The Society of St. Vincent de Paul expects to spread throughout the country a nationwide initiative it calls Immersion, which helps recently released prisoners reenter society.

The idea has been percolating since 2007, when the society received a grant from the U.S. Conference of Catholic Bishops to explore the issue, according to Barbara McPherson, director of prison reentry services for the National Council of the Society of St. Vincent de Paul USA.

“We have an anonymous donor who has funded us for three years just as a startup,” McPherson said.

The immersion initiative has a pilot program in which hundreds of released prisoners — often known as “returning citizens” — are seen and given some aid by society representatives.

The St. Vincent de Paul of Southwest Idaho Council in the state’s Treasure Valley region is made up of 12 different conferences. It has had a particular interest in reentry services, as there are eight prisons in the valley area next to Boise, said Mark Renick, who heads up the immersion effort there.

Rather than create an undue burden on any one of the 12 conferences, they created a “Reentry Conference” specifically to run the immersion program, Renick told Catholic News Service.

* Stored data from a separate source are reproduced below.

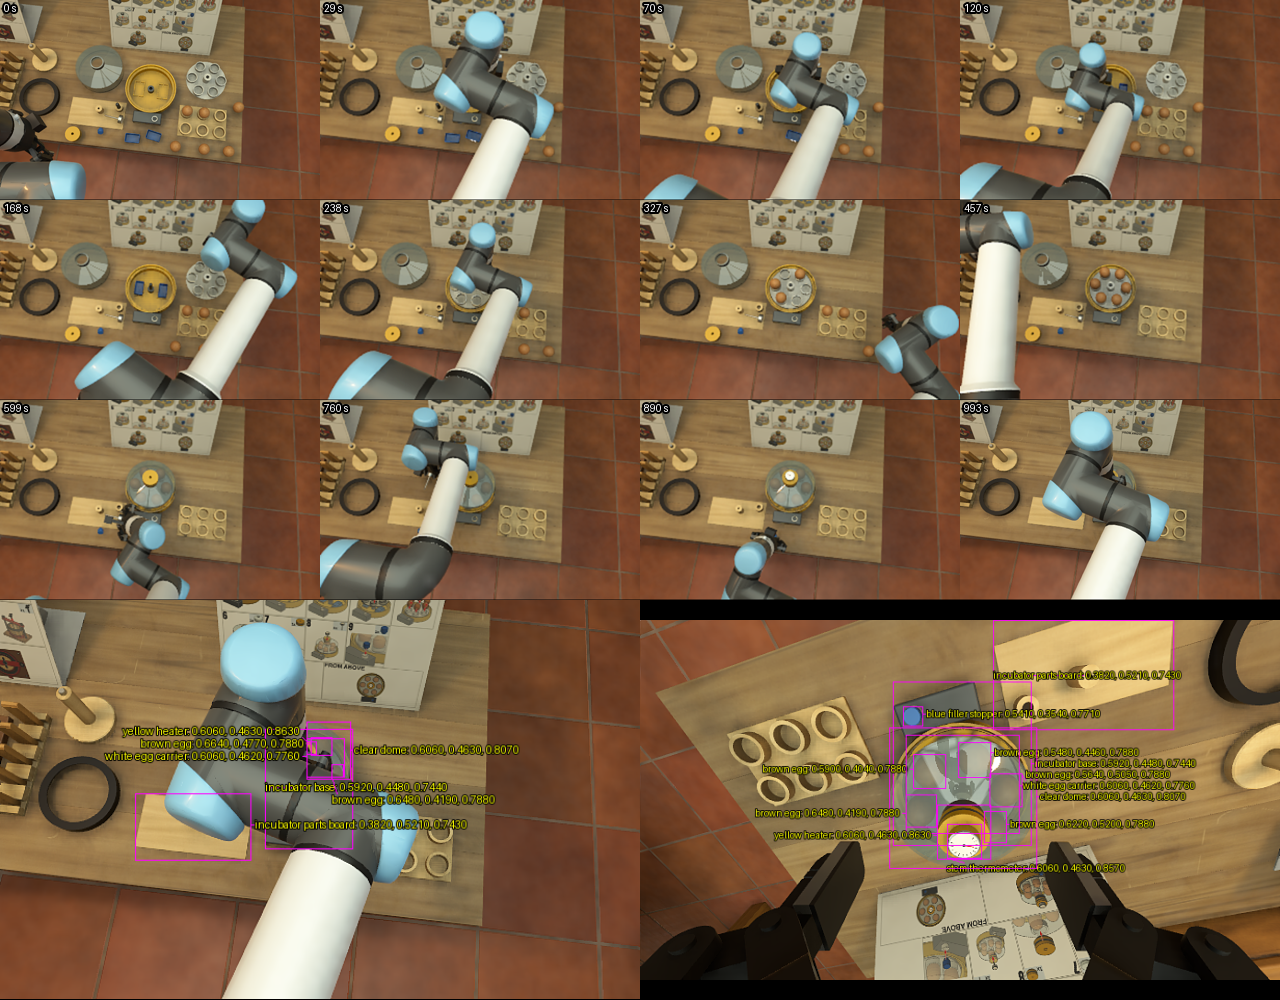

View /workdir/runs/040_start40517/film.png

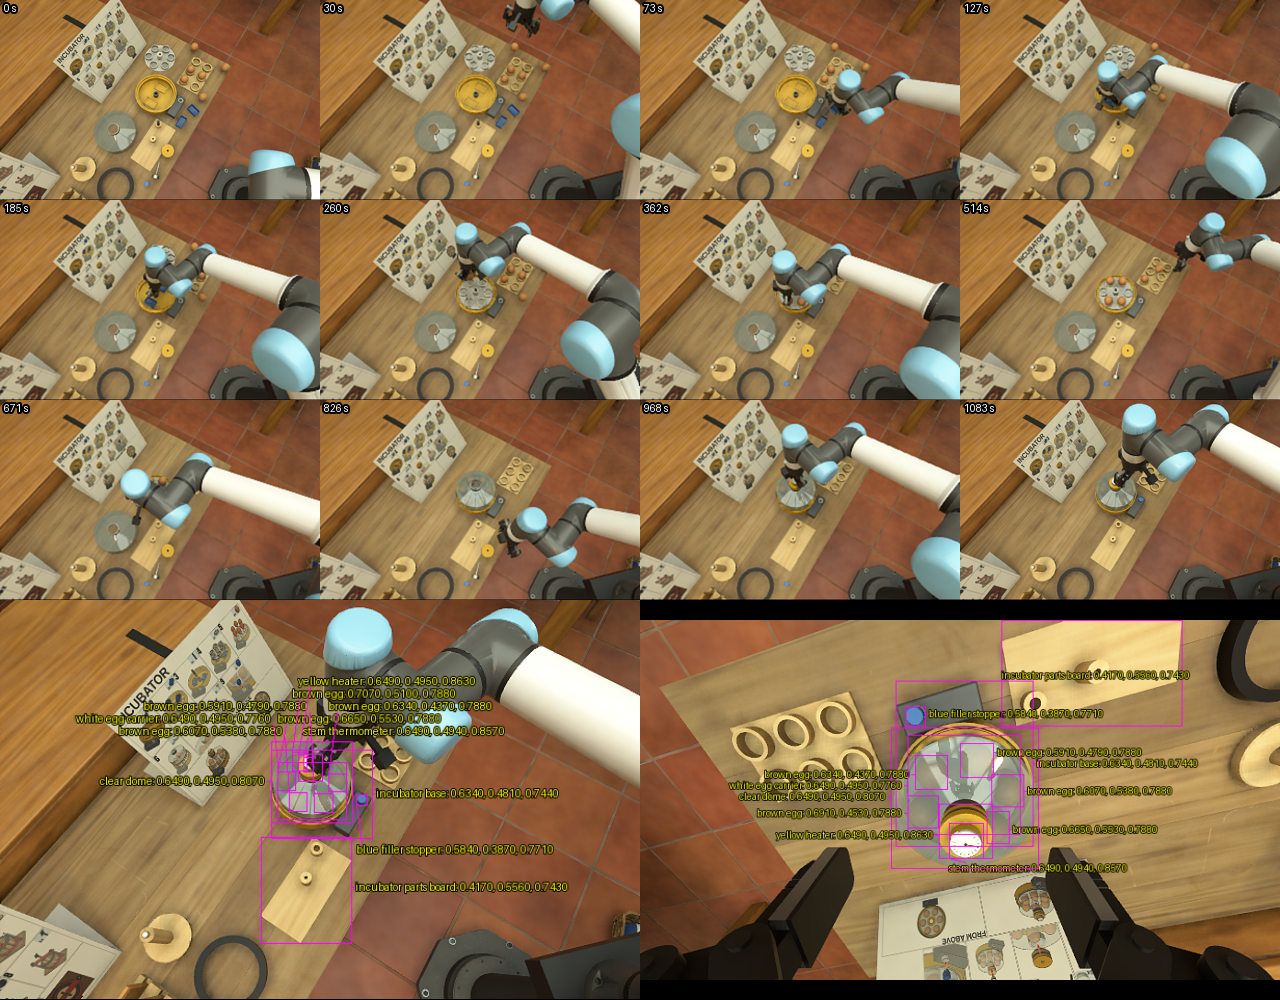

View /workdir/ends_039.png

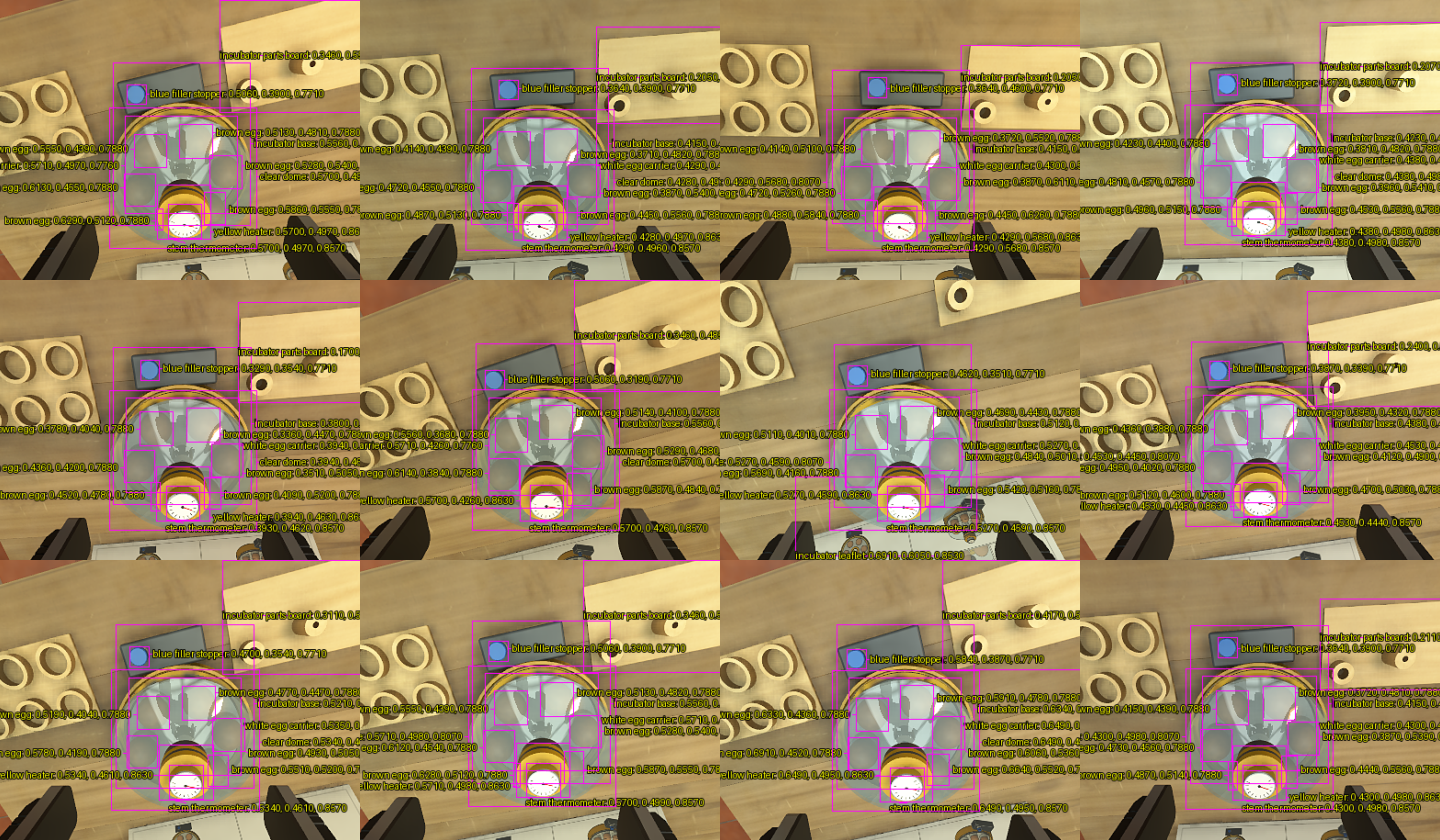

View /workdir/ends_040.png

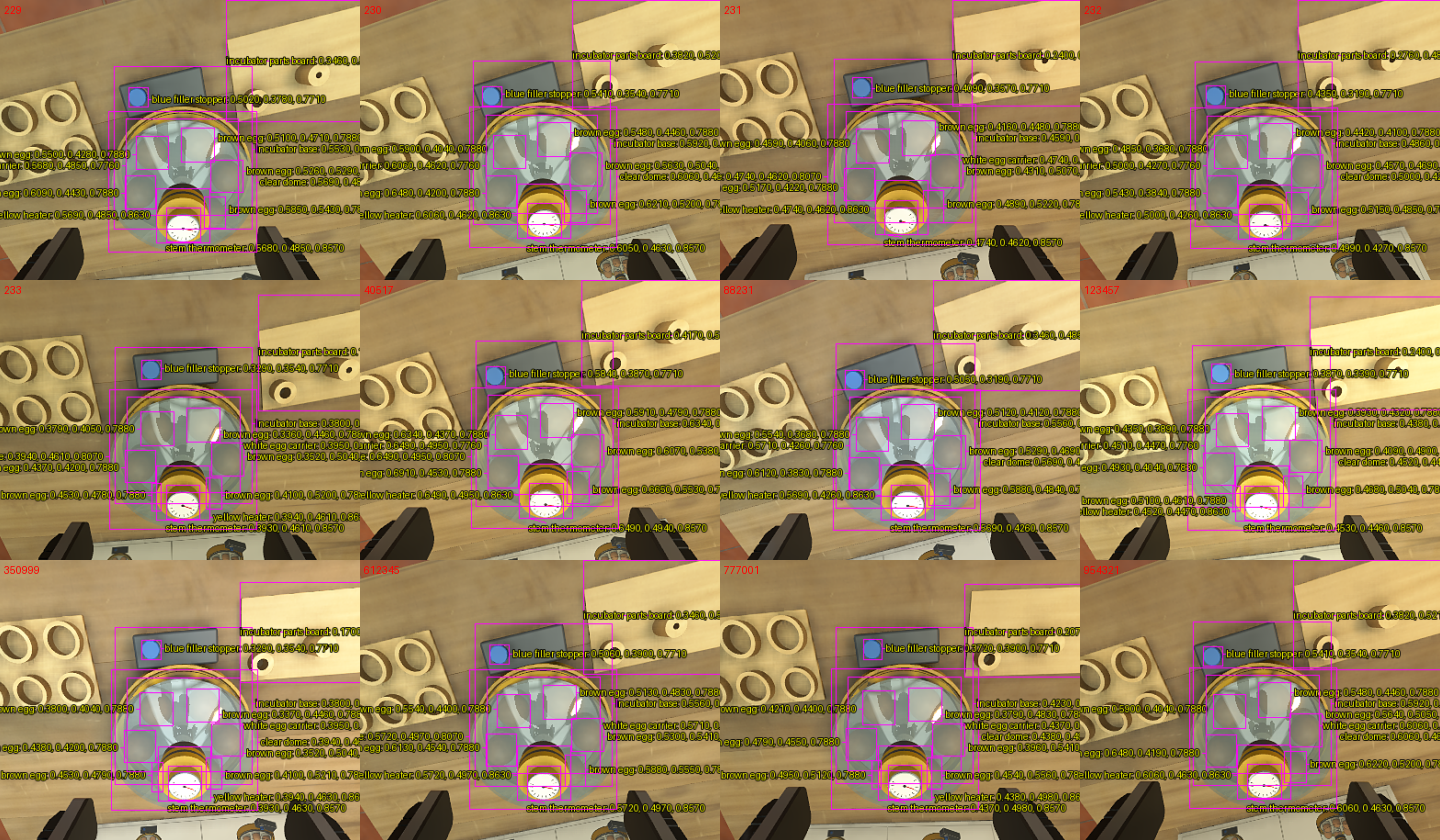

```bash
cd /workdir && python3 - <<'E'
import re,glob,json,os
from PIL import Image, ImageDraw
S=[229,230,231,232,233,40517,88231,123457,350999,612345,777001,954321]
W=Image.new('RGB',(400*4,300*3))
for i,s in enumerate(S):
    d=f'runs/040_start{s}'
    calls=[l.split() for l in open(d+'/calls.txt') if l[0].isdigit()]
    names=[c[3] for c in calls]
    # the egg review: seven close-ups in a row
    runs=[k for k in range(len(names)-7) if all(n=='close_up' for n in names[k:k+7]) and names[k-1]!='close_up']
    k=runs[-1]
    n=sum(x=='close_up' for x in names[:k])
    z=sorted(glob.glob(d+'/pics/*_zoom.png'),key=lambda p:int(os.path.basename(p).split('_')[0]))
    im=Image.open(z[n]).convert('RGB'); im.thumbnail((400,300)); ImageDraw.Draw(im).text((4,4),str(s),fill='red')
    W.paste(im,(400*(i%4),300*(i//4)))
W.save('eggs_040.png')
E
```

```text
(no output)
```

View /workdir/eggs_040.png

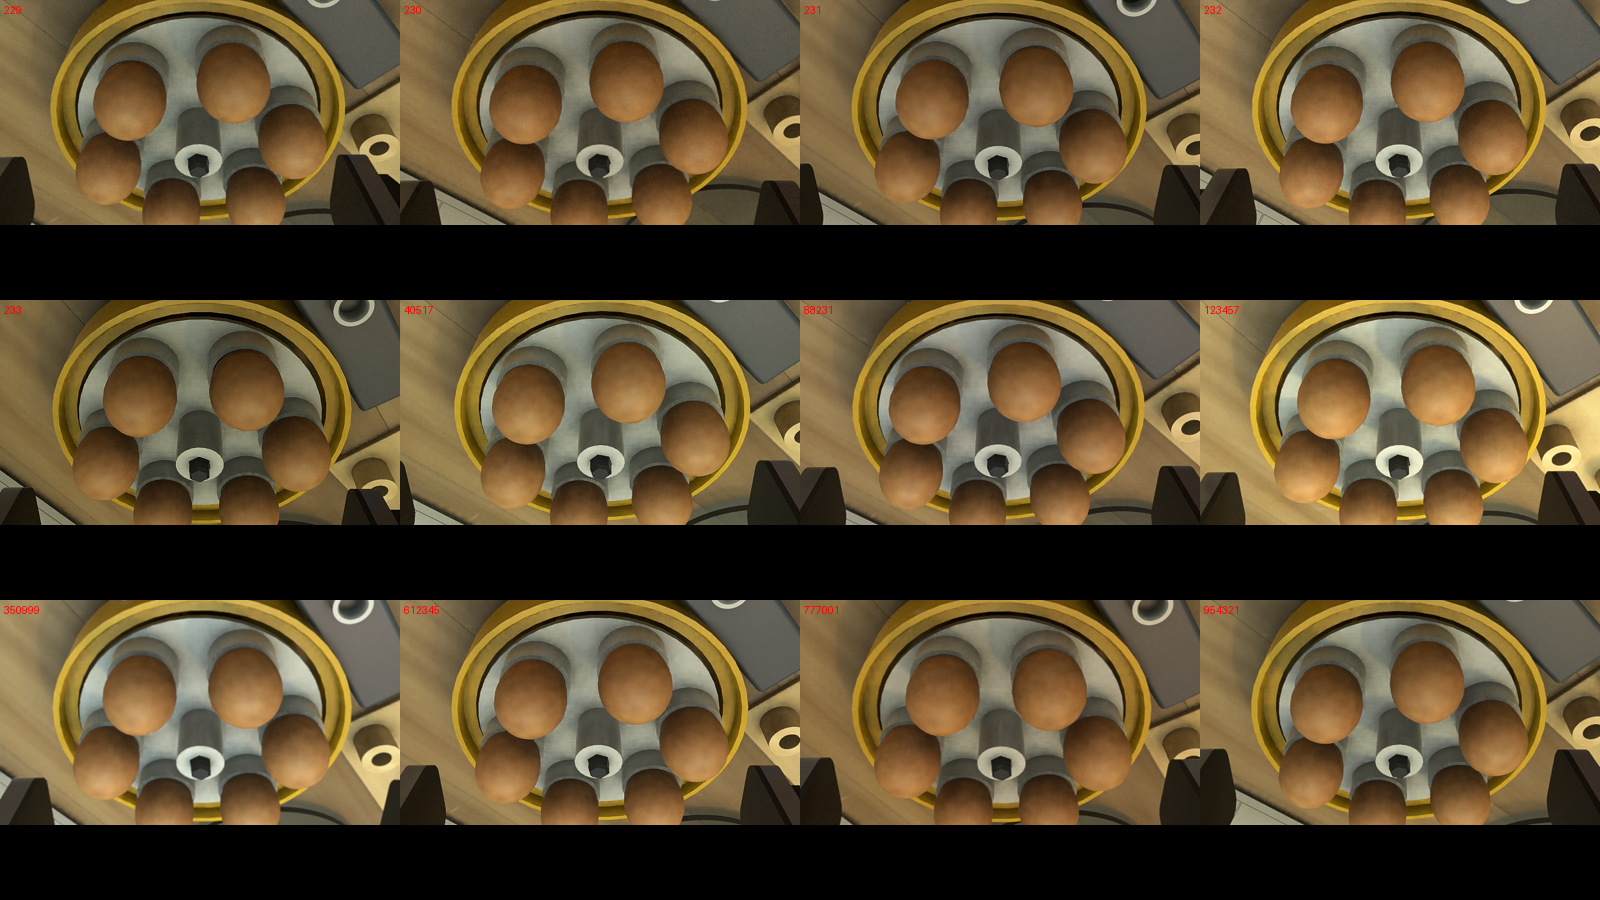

It turned out that of the first 20 released prisoners who took advantage of immersion, he added, 16 of them were Catholic.

Renick himself is a returned citizen, after having served seven years for a felony conviction. “There’s nothing weird about me. I don’t have tattoos. And the person I’m talking to most likely has a brother, sister, father or crazy uncle,” he said, adding that in the past, he never talked about his crime or his time, but “now we talk about it all the time. There are 7 million people in the U.S.A. with a felony conviction, so we talk about it all the time.”

Immersion has been active for three years in southwest Idaho. “We estimate for the last year 1,000 people were paroled to my parole region; of those 1,000 people, this conference saw 665. We have a large impact,” Renick said.

Vincentians, he added, are growing more aware that “of the population they serve — the poor — many, many more people than they imagine are poor due to incarceration, either themselves or a family member.”

Renick said he “fell in love with” the Vincentian approach to someone in need: “Send two people who are trained Vincentians to sit with them. And we help them. … We offer the support that we can. We pray with them, and then we go on our way.”

Vincentians meet with returning citizens who are often assigned to a halfway house or some other form of transitional housing. “We listen to what they are looking for in terms of traditional support,” Renick said. It’s “mostly some help with rent. We officer them a bicycle, potentially a bus pass, some other things. We’ve developed a resource guide for them to go to for support after that.”

McPherson said the immersion initiative is now at the implementation stage. “We found you need to have a hard-data collection system to show results. The narrative doesn’t work anymore,” she added. The Vincentians have opted for data from the National Institute of Justice. “Without the hard data,” McPherson said, “no one’s going to fund this for us. This is a grant-funded program.”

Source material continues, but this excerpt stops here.